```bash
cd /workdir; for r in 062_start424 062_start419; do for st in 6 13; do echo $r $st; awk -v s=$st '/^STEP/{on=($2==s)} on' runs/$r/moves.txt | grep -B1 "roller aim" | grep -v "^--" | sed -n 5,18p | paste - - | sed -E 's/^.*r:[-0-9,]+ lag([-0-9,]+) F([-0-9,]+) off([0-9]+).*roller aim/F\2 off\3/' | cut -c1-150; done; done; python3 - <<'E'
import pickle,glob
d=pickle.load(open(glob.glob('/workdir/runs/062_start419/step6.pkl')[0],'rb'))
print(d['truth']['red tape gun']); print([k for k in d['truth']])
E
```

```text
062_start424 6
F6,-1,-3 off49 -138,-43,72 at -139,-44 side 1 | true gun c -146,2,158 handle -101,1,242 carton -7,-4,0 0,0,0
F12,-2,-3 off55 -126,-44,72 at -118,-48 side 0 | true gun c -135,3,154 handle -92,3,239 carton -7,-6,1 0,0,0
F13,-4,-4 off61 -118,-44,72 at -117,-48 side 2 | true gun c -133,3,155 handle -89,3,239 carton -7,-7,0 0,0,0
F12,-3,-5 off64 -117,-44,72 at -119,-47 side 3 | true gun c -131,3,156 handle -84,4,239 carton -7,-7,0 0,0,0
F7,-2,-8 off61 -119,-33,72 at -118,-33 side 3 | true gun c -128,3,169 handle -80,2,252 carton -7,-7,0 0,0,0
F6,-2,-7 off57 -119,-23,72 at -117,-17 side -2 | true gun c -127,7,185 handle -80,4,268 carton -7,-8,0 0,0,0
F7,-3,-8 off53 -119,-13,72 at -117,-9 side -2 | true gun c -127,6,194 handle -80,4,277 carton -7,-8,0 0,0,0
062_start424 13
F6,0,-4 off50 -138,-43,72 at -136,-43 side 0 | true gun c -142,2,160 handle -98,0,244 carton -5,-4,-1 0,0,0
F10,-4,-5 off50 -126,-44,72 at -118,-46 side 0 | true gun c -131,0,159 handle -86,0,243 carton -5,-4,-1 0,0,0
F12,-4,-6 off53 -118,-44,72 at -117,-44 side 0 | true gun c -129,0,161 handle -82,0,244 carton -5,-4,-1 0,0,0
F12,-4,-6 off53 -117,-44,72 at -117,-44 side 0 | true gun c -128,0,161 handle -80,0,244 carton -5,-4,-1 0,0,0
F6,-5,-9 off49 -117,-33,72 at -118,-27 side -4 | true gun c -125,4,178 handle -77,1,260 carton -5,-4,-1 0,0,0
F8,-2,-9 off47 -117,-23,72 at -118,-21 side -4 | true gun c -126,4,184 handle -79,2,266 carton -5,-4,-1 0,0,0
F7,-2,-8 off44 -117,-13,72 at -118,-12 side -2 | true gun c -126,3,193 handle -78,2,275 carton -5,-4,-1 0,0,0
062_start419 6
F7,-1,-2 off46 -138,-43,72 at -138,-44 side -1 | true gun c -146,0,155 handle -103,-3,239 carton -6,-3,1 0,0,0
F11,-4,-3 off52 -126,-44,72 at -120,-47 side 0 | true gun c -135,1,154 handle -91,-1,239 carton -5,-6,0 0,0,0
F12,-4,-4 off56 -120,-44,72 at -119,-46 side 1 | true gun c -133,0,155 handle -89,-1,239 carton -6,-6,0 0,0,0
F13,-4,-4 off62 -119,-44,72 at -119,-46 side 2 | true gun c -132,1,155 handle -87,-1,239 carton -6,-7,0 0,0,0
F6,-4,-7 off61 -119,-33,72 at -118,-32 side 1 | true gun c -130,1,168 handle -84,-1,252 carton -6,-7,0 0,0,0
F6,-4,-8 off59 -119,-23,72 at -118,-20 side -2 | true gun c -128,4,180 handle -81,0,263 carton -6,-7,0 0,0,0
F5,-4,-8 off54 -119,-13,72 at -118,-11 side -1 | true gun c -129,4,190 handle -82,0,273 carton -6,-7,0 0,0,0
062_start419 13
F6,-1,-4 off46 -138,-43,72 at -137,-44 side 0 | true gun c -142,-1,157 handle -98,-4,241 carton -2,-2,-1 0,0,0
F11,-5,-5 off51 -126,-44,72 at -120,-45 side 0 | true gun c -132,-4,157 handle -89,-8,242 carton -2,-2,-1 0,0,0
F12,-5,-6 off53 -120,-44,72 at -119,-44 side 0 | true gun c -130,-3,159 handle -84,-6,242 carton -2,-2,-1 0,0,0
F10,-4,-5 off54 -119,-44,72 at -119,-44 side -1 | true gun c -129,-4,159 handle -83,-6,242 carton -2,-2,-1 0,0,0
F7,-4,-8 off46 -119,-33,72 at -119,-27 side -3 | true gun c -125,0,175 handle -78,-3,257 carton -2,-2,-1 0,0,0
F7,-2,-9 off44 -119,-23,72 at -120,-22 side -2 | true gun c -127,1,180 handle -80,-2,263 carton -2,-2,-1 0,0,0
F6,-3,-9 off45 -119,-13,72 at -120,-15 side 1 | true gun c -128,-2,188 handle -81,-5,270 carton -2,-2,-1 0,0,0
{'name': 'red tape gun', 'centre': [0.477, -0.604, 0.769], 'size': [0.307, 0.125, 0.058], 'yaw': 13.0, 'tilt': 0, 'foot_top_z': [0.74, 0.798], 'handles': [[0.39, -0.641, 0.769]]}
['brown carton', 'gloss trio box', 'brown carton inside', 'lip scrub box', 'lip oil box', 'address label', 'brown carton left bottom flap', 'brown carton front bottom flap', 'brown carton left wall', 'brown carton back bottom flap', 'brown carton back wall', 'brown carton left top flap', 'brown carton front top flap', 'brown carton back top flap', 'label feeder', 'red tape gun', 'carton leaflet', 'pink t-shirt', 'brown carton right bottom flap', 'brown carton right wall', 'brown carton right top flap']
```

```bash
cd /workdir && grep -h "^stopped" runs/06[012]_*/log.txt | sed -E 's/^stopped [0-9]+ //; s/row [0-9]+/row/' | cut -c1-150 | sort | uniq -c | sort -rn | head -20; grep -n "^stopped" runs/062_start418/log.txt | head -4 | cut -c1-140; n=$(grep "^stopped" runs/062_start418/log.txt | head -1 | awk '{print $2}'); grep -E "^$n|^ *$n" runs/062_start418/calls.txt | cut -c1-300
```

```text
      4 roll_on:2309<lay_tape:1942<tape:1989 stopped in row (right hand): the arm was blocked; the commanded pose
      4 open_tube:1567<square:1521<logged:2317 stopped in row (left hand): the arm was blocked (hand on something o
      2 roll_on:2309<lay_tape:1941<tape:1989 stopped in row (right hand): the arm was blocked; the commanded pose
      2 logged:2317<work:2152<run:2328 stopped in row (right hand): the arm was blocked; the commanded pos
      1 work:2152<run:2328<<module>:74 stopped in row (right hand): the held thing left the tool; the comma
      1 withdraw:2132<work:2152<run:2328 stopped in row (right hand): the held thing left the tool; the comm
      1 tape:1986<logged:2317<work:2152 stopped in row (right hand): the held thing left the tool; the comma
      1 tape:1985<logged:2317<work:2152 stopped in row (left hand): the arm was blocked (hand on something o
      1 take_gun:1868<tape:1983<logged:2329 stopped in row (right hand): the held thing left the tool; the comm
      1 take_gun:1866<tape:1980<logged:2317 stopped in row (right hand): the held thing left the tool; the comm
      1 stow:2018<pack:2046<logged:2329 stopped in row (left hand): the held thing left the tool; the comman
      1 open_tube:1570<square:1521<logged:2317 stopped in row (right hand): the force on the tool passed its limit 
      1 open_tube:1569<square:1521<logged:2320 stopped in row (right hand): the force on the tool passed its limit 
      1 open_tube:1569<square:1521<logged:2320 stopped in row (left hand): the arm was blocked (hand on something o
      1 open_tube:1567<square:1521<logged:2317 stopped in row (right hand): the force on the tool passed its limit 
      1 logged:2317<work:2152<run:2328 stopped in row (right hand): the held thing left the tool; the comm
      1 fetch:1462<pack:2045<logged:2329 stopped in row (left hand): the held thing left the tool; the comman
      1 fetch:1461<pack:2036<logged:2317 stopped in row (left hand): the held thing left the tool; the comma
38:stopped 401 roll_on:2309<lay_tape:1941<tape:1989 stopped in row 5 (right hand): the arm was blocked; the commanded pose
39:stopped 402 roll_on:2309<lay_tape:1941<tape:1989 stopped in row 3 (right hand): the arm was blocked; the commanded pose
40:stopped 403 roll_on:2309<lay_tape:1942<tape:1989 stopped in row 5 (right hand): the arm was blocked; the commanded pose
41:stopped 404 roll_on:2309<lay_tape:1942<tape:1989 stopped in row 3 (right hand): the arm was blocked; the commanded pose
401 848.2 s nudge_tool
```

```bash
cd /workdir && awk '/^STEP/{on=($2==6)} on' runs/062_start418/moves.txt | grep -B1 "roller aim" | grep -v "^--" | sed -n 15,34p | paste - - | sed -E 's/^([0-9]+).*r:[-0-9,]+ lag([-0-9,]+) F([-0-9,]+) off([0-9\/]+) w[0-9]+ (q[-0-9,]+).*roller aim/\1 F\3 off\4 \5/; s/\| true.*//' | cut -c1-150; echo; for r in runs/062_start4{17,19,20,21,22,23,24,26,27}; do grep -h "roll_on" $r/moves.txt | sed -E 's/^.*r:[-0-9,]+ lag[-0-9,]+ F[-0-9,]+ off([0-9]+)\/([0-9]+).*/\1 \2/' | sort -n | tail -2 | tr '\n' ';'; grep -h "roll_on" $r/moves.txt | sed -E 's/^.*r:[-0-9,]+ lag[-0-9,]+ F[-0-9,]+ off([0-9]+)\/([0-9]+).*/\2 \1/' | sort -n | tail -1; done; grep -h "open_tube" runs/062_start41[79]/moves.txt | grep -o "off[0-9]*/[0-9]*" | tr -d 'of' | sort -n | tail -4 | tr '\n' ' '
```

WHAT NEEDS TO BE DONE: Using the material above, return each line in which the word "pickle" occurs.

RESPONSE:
import pickle,glob
d=pickle.load(open(glob.glob('/workdir/runs/062_start419/step6.pkl')[0],'rb'))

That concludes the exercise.